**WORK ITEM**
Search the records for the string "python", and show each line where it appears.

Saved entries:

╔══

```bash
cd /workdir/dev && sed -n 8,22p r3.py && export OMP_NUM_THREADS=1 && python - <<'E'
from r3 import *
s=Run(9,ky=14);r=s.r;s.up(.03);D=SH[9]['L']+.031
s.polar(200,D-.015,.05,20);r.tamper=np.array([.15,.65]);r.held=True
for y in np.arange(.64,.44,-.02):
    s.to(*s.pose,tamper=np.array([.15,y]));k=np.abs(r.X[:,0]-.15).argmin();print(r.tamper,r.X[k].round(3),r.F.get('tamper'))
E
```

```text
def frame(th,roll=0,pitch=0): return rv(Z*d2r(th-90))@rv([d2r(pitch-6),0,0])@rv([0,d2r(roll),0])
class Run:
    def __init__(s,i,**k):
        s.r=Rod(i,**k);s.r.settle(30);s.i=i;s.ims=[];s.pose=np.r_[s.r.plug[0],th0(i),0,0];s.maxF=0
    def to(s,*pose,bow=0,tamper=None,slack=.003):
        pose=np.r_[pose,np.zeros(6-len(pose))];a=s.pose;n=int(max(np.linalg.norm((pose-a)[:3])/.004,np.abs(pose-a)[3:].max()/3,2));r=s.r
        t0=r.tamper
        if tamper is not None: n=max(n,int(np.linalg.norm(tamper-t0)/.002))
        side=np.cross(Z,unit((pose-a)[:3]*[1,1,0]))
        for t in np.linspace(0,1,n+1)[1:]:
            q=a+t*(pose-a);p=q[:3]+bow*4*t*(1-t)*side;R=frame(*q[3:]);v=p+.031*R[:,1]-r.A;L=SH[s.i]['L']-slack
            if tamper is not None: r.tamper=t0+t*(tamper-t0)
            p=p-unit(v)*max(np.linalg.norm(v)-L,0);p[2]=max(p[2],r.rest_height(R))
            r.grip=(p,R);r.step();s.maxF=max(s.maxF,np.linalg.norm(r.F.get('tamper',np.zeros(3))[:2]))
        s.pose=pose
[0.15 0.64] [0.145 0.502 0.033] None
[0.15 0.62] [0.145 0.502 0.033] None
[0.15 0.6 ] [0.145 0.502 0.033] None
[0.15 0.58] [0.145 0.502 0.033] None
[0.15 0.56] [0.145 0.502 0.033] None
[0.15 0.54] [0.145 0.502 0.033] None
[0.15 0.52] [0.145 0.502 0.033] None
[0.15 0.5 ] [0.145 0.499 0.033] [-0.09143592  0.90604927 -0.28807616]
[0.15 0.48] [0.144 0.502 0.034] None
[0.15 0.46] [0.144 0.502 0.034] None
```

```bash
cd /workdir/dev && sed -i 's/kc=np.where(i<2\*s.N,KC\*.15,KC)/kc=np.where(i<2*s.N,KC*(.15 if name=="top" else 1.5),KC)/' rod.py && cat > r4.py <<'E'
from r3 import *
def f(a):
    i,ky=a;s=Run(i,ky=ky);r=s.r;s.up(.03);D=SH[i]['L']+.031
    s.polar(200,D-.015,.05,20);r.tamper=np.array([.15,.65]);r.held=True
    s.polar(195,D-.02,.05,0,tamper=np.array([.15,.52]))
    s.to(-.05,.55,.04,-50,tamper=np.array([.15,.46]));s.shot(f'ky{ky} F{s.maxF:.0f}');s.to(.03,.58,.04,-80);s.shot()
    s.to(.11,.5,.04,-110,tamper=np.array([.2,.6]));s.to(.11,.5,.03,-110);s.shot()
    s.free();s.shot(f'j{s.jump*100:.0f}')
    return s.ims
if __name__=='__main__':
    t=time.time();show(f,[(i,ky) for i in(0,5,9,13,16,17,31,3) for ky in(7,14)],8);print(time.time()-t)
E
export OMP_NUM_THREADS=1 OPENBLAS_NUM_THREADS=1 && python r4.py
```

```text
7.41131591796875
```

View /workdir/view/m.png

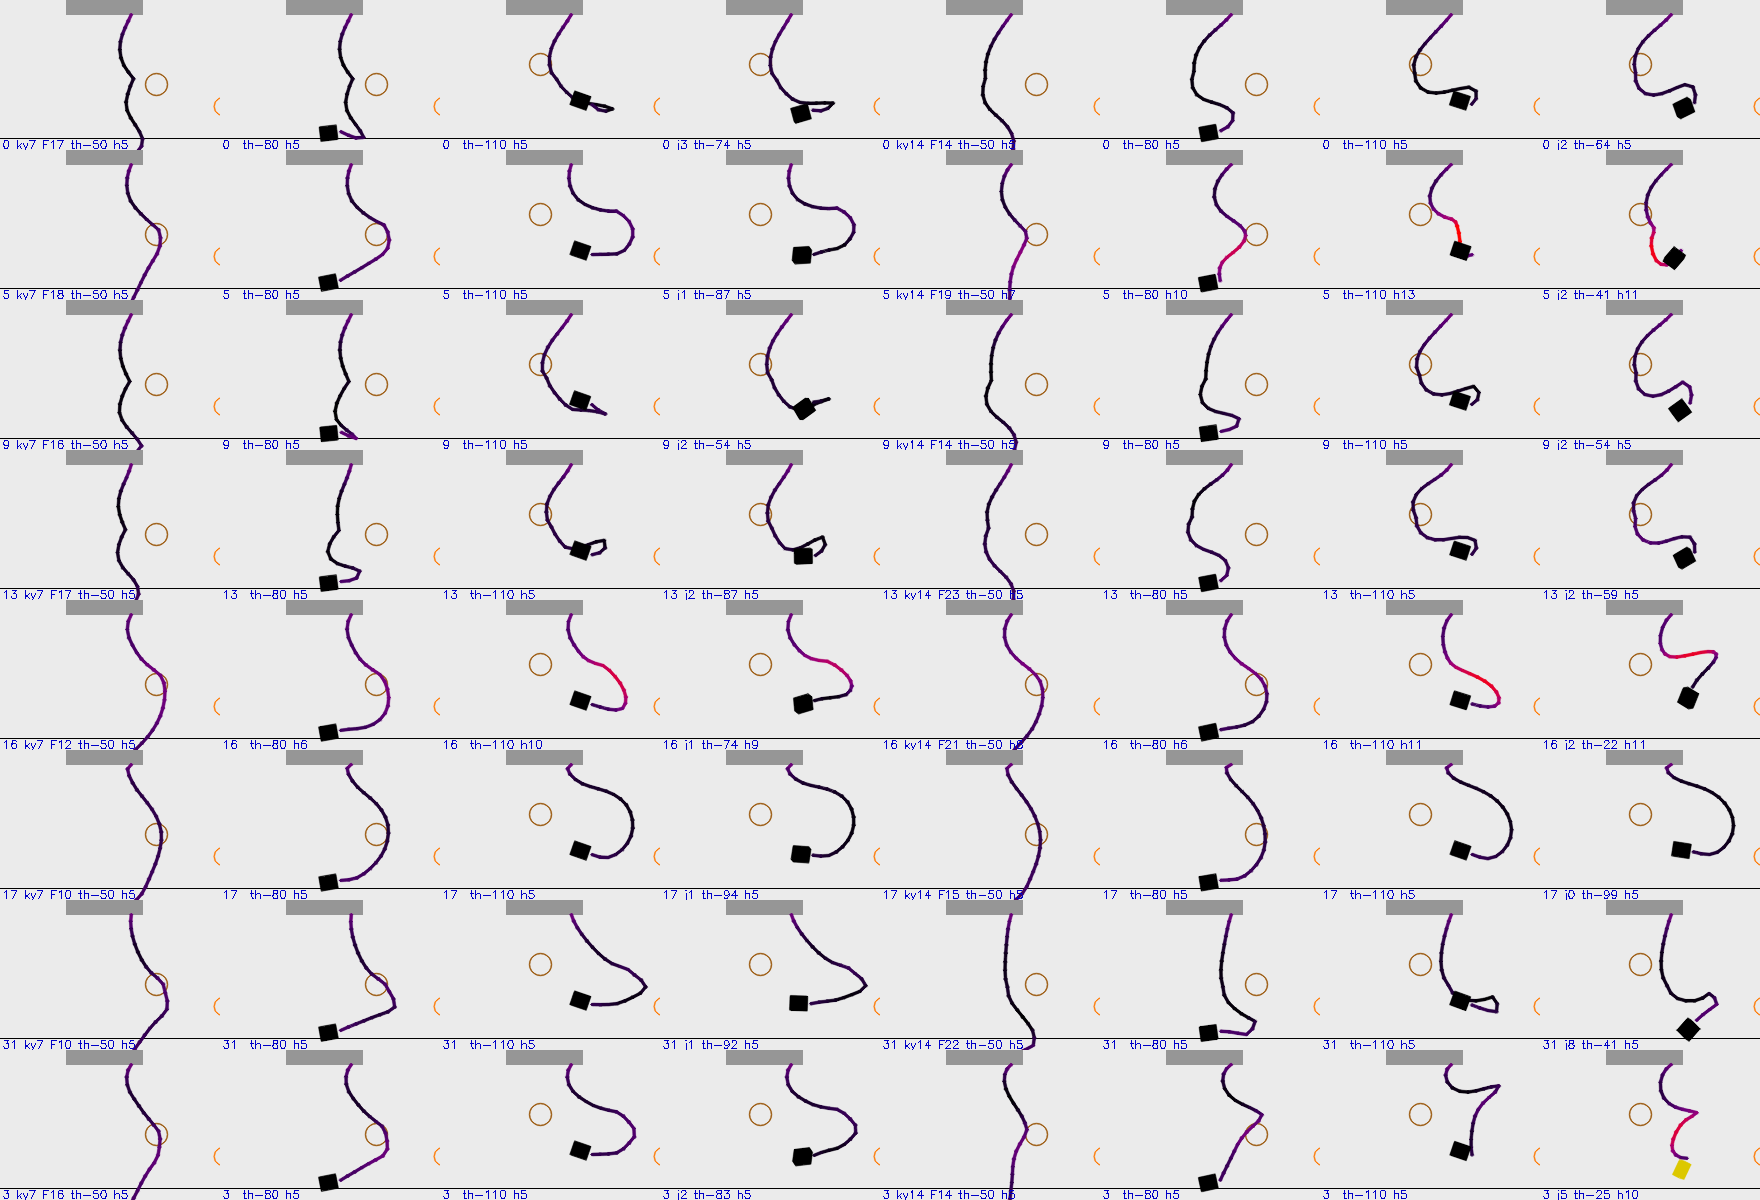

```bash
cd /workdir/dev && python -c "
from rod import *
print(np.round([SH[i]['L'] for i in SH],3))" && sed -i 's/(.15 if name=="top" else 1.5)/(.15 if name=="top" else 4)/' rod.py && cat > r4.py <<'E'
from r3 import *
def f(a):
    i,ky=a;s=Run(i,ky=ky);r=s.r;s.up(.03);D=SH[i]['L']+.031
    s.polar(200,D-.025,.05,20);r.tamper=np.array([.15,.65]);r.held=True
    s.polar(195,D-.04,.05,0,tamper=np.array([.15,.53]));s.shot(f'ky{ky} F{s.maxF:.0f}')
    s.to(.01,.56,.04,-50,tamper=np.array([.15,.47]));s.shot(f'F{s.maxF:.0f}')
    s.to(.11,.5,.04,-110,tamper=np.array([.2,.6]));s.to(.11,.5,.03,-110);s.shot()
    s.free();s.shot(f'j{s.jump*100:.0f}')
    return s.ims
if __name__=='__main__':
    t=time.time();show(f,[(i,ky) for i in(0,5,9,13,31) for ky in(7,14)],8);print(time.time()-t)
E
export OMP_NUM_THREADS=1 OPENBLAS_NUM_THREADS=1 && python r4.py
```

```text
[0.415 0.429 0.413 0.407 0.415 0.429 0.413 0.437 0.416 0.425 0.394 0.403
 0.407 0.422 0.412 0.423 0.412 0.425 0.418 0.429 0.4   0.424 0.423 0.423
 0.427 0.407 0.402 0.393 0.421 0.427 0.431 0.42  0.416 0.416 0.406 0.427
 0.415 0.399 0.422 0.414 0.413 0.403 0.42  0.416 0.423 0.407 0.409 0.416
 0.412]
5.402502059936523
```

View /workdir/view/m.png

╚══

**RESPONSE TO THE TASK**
cd /workdir/dev && sed -n 8,22p r3.py && export OMP_NUM_THREADS=1 && python - <<'E'
export OMP_NUM_THREADS=1 OPENBLAS_NUM_THREADS=1 && python r4.py
cd /workdir/dev && python -c "
export OMP_NUM_THREADS=1 OPENBLAS_NUM_THREADS=1 && python r4.py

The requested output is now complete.